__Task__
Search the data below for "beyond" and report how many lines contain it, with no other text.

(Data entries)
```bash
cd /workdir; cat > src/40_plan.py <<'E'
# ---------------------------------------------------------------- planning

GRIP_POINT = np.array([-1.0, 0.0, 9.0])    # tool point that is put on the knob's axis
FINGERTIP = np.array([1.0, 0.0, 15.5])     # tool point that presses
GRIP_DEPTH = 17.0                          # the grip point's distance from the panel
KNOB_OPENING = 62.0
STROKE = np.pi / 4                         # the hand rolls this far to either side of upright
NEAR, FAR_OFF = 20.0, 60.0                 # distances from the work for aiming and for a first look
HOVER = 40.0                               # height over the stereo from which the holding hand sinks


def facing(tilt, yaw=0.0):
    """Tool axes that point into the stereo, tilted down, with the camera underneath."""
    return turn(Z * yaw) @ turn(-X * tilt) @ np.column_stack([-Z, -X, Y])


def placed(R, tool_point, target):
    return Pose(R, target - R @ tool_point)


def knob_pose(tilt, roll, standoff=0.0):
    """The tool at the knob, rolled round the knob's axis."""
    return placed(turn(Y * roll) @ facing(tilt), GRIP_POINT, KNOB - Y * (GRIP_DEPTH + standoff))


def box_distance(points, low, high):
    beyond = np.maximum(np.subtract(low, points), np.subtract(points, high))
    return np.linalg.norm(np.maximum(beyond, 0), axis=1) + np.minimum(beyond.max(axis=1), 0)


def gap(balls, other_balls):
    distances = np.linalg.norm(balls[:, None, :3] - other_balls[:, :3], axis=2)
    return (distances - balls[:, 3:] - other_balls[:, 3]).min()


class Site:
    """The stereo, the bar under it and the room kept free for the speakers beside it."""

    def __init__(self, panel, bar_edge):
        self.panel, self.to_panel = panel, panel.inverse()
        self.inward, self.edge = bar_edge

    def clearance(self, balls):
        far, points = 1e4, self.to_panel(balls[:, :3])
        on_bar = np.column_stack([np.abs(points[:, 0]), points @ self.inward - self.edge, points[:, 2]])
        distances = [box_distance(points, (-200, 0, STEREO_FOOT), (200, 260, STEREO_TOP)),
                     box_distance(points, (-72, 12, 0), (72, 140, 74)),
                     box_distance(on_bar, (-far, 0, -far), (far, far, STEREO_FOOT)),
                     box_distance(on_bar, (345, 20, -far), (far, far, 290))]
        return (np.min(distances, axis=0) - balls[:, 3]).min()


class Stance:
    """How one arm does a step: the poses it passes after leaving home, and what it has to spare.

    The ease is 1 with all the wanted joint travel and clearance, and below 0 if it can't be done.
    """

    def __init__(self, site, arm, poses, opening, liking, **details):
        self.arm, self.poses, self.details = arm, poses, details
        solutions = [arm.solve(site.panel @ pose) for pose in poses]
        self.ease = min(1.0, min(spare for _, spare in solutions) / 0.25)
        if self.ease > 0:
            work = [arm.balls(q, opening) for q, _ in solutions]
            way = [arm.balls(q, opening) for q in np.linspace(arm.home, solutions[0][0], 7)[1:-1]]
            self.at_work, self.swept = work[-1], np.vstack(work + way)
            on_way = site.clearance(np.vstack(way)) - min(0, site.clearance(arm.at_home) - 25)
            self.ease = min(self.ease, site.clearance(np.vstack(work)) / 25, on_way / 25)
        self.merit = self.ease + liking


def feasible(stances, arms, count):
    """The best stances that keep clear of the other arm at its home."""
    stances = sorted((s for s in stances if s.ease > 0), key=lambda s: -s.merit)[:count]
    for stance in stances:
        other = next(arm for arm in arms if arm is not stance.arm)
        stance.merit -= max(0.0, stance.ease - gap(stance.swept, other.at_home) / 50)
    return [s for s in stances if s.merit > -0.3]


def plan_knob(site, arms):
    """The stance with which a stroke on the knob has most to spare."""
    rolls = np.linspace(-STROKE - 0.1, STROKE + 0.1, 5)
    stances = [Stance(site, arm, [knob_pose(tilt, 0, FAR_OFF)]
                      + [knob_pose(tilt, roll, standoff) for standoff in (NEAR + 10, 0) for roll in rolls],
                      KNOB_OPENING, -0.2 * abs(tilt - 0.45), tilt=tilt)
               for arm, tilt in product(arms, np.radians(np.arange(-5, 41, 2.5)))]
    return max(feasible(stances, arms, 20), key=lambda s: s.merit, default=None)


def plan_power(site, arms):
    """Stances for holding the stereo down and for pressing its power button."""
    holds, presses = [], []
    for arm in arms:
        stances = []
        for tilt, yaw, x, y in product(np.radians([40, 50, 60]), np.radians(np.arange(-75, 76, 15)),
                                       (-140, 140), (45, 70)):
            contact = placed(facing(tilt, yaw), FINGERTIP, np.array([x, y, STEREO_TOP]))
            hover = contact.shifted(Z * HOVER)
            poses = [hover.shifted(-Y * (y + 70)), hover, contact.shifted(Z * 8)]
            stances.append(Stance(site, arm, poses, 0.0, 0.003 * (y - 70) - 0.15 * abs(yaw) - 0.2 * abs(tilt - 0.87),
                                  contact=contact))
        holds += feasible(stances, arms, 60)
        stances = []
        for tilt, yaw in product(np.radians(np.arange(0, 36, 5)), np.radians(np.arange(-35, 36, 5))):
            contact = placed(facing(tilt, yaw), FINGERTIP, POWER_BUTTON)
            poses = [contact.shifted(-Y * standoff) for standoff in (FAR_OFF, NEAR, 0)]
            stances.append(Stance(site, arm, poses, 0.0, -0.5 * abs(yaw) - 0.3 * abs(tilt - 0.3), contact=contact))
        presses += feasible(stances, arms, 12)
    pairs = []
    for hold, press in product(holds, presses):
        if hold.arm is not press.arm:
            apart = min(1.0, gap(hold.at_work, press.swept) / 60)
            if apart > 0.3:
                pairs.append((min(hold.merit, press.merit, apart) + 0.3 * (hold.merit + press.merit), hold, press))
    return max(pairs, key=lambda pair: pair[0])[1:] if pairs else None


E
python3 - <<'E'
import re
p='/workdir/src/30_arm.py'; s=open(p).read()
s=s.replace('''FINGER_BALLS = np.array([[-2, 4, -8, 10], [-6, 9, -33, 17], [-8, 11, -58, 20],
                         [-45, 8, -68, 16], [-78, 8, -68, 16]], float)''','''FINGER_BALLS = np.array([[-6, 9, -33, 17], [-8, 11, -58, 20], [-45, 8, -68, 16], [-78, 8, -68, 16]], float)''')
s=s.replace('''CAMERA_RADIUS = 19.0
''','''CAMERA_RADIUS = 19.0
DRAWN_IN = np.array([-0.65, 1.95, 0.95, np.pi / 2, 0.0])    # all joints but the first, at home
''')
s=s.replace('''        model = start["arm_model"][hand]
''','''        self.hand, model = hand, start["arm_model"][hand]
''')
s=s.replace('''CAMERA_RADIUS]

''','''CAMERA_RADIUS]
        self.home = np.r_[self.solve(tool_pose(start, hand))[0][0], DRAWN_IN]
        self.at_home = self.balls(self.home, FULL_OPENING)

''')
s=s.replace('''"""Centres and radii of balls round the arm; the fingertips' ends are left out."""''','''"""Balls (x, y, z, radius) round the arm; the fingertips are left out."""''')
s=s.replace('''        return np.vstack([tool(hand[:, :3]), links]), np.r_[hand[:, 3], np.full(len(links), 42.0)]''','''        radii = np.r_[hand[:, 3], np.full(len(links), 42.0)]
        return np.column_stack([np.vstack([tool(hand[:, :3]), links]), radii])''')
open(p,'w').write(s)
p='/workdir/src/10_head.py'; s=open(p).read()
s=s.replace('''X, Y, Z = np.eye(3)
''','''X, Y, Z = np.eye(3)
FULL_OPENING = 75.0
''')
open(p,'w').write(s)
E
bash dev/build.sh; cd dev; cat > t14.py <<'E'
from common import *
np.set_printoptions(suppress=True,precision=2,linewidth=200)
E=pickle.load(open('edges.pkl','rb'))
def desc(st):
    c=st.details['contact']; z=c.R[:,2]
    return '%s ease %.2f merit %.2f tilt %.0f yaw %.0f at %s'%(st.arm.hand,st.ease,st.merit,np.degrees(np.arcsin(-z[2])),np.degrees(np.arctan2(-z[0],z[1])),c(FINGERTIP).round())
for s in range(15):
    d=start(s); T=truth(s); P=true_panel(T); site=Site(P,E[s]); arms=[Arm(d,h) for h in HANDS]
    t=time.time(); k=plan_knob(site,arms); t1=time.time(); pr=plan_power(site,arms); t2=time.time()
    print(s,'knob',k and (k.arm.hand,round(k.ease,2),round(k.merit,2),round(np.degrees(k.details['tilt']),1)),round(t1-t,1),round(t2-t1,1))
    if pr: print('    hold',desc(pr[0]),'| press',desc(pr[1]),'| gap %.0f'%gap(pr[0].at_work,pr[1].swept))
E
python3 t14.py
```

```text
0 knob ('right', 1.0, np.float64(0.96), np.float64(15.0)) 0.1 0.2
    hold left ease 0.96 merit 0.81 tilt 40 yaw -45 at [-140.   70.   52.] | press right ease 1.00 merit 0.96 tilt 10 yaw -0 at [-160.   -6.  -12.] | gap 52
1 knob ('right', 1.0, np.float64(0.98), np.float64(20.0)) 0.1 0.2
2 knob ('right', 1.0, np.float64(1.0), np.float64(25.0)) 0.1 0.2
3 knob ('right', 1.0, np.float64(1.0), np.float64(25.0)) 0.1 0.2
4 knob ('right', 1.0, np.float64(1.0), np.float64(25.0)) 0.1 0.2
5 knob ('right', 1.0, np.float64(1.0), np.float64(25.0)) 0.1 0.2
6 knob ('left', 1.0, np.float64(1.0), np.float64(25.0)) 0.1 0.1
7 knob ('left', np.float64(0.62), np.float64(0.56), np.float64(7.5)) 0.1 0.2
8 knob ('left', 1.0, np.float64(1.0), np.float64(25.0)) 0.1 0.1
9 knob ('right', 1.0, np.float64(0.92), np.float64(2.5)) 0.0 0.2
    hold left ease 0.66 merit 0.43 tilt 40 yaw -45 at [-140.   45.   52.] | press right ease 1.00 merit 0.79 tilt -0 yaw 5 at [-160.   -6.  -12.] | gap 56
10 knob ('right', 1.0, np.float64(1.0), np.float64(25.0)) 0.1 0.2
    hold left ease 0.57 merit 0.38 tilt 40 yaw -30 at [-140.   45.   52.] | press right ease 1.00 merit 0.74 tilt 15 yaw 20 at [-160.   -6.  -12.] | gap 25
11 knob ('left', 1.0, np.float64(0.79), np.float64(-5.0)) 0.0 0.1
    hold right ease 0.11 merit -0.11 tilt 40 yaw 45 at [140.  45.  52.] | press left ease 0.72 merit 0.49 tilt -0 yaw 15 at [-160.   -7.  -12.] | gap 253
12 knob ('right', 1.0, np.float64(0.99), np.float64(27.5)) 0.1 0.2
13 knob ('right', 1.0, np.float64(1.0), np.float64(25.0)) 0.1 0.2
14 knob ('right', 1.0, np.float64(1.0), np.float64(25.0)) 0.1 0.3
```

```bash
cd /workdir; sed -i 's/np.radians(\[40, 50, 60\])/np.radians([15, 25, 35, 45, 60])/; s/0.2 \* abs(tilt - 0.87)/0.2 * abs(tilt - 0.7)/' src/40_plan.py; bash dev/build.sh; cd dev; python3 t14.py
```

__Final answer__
2